Denby couldn’t steal the genes directly from hops, because plant geneticists don’t know which snippets of hops DNA code for those flavor molecules. Instead, he and his research partner Rachel Li copied genes from mint and basil that encode for the enzymes that produce linalool and geraniol.
Then it was time to let CRISPR do its thing. The Berkeley researchers created a DNA package that included the mint and basil genes plus some yeast genes that acted as “promoters” controlling the amount of each enzyme that would be produced during fermentation. The package was inserted into the genome of standard brewer’s yeast using CRISPR’s genetic “scissors.”
Denby and Li didn’t just engineer one strain of hoppy yeast. They created 48 different varieties, each with a different combination of promoters that activated the enzymes at different levels and different times in the fermentation process. They then brewed 48 tiny test batches of beer to measure the amount of the flavor molecules in the final product.

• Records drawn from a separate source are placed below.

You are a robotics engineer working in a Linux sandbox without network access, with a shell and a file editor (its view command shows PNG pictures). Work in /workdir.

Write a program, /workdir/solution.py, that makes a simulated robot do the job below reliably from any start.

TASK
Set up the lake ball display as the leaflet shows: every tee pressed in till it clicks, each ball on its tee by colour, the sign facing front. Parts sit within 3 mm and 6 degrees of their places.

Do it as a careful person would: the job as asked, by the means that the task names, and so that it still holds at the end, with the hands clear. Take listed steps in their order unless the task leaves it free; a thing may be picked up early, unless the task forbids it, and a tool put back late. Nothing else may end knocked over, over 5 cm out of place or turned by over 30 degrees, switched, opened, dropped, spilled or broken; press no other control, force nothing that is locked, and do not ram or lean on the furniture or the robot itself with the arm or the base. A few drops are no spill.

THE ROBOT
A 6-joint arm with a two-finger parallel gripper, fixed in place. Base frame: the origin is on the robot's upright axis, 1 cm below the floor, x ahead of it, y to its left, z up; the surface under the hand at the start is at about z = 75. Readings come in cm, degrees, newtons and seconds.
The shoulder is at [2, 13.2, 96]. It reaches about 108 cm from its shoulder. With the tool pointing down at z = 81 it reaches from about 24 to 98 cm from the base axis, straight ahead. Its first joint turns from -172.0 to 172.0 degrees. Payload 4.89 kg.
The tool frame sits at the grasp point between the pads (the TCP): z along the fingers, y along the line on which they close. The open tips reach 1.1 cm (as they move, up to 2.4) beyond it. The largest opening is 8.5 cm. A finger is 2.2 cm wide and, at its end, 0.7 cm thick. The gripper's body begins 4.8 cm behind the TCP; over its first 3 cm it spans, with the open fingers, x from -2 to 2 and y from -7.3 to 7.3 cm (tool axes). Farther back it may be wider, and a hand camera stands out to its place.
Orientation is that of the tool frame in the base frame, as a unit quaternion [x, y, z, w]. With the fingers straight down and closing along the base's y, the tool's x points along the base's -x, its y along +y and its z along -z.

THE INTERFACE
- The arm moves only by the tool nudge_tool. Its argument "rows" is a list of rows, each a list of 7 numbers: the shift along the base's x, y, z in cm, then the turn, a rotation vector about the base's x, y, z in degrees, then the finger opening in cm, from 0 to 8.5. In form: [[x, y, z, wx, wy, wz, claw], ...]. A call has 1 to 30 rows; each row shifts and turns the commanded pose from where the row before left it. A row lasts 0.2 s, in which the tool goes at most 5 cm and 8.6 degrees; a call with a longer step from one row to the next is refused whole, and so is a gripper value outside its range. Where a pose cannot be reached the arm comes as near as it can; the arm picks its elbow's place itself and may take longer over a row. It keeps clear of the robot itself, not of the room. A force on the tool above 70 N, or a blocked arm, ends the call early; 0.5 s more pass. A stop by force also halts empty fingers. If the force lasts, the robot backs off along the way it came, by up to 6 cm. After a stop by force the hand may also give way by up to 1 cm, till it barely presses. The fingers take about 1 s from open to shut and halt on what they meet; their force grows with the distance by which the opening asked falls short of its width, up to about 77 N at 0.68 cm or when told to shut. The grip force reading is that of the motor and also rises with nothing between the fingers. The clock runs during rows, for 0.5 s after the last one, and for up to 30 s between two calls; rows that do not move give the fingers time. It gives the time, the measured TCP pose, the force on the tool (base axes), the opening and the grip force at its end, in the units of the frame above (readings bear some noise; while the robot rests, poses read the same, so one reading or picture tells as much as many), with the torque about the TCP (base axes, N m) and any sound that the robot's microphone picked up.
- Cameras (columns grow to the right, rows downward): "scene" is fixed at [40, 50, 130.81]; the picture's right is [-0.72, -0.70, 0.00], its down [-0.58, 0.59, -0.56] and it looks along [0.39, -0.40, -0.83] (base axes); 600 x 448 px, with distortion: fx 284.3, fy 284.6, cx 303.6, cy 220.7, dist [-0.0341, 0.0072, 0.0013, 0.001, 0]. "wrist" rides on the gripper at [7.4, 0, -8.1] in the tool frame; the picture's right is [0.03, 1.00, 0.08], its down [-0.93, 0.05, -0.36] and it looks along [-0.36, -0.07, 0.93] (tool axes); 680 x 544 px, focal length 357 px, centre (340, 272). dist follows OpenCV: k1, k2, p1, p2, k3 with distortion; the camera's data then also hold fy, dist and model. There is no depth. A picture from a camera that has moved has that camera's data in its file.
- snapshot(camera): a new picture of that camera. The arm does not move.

Once they picked the four top varieties, it was time for the taste test.
The Berkeley team brought their engineered beer to the Lagunitas Brewing Company in Petaluma, California, where 27 brewery employees sat down for a blind taste test between the yeast-only brews and traditional craft beers made with hops. The pros found the CRISPR beer to be even hoppier than the traditional craft beer, citing notes of “Fruit Loops” and “orange blossom.”
“That was a really surprising and fun finding,” said Denby.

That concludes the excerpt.